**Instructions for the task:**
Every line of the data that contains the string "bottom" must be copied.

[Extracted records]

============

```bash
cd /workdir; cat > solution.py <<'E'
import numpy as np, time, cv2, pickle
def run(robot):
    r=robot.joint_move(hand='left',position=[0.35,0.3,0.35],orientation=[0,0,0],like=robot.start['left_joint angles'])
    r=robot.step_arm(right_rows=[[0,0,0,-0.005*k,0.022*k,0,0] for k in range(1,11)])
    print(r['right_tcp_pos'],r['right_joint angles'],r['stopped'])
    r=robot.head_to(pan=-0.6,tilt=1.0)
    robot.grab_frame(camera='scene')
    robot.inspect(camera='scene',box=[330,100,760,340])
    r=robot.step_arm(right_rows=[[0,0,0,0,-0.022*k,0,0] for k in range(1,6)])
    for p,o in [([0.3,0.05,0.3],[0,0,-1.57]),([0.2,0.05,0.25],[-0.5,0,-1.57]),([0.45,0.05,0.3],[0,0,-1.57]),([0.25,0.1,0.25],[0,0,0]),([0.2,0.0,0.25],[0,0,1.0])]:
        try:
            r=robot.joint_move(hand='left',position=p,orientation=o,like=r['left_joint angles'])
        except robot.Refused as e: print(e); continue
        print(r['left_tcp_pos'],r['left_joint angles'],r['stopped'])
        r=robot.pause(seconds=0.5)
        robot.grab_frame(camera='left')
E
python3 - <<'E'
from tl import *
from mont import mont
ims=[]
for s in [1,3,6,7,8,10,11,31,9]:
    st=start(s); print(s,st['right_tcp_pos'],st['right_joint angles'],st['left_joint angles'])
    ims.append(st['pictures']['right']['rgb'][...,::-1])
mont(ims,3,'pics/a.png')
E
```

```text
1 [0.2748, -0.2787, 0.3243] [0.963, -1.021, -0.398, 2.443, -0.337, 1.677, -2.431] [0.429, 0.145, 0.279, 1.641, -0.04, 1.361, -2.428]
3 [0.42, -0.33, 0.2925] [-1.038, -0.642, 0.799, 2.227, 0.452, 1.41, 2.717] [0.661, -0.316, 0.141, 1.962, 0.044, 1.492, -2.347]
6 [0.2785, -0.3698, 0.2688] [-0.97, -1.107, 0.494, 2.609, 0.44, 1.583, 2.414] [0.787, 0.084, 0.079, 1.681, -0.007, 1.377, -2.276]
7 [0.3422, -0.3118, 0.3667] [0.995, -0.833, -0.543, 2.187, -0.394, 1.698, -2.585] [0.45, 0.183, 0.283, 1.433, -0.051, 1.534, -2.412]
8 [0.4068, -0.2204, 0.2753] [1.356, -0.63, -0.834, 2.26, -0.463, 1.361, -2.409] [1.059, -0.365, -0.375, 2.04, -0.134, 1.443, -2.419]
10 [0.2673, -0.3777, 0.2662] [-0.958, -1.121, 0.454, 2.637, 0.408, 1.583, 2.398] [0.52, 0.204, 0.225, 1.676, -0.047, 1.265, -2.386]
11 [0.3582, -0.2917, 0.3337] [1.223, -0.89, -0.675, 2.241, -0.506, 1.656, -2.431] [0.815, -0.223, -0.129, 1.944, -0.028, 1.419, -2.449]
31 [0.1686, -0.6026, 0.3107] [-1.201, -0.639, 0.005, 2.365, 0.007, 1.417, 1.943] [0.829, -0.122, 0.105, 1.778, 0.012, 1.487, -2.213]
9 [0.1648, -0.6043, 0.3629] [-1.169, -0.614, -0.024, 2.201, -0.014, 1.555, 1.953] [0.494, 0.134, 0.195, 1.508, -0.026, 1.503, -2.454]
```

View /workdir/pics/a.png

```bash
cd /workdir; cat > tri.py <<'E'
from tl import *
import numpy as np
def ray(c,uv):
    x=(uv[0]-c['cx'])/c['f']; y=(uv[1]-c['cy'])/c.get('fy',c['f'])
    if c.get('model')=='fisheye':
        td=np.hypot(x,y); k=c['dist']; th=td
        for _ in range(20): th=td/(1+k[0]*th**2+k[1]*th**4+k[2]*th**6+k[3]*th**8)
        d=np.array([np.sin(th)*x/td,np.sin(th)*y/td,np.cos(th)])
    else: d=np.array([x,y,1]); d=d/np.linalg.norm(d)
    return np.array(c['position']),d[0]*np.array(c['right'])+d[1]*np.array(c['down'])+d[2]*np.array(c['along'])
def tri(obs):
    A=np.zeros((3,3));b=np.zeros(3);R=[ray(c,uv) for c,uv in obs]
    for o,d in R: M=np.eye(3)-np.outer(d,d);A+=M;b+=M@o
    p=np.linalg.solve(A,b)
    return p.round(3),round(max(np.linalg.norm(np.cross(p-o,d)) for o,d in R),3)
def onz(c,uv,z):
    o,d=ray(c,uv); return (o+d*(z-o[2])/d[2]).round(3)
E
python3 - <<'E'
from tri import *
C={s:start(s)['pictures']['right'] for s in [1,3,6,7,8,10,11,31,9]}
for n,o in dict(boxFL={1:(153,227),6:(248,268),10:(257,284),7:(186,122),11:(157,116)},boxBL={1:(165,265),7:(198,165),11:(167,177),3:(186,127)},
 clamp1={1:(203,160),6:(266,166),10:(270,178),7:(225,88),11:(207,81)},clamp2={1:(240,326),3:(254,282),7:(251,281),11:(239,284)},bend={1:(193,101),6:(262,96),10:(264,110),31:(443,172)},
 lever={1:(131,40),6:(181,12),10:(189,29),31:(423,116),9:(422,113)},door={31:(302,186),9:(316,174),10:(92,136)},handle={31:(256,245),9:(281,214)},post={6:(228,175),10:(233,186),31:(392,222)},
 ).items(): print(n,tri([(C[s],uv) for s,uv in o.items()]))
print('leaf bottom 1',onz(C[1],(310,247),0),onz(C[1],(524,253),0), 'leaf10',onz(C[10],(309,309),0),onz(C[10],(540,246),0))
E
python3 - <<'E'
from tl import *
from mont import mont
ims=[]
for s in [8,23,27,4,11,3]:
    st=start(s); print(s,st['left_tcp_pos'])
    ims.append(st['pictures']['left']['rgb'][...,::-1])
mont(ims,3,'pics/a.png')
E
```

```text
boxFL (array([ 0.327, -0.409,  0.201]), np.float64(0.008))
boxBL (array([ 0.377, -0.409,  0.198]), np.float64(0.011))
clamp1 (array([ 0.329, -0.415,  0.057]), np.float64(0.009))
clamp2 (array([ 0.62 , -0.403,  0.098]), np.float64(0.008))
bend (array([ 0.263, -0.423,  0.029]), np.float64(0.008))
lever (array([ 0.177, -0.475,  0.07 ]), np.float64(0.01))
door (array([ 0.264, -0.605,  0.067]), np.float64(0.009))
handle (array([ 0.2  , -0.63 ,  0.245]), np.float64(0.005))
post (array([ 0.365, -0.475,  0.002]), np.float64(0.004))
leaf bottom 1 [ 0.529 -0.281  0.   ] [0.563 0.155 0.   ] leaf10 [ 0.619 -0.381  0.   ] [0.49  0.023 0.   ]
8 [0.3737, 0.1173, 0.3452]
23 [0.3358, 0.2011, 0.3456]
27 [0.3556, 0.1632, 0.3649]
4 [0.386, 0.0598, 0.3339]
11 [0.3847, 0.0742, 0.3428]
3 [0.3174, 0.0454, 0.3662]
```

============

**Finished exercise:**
print('leaf bottom 1',onz(C[1],(310,247),0),onz(C[1],(524,253),0), 'leaf10',onz(C[10],(309,309),0),onz(C[10],(540,246),0))
leaf bottom 1 [ 0.529 -0.281  0.   ] [0.563 0.155 0.   ] leaf10 [ 0.619 -0.381  0.   ] [0.49  0.023 0.   ]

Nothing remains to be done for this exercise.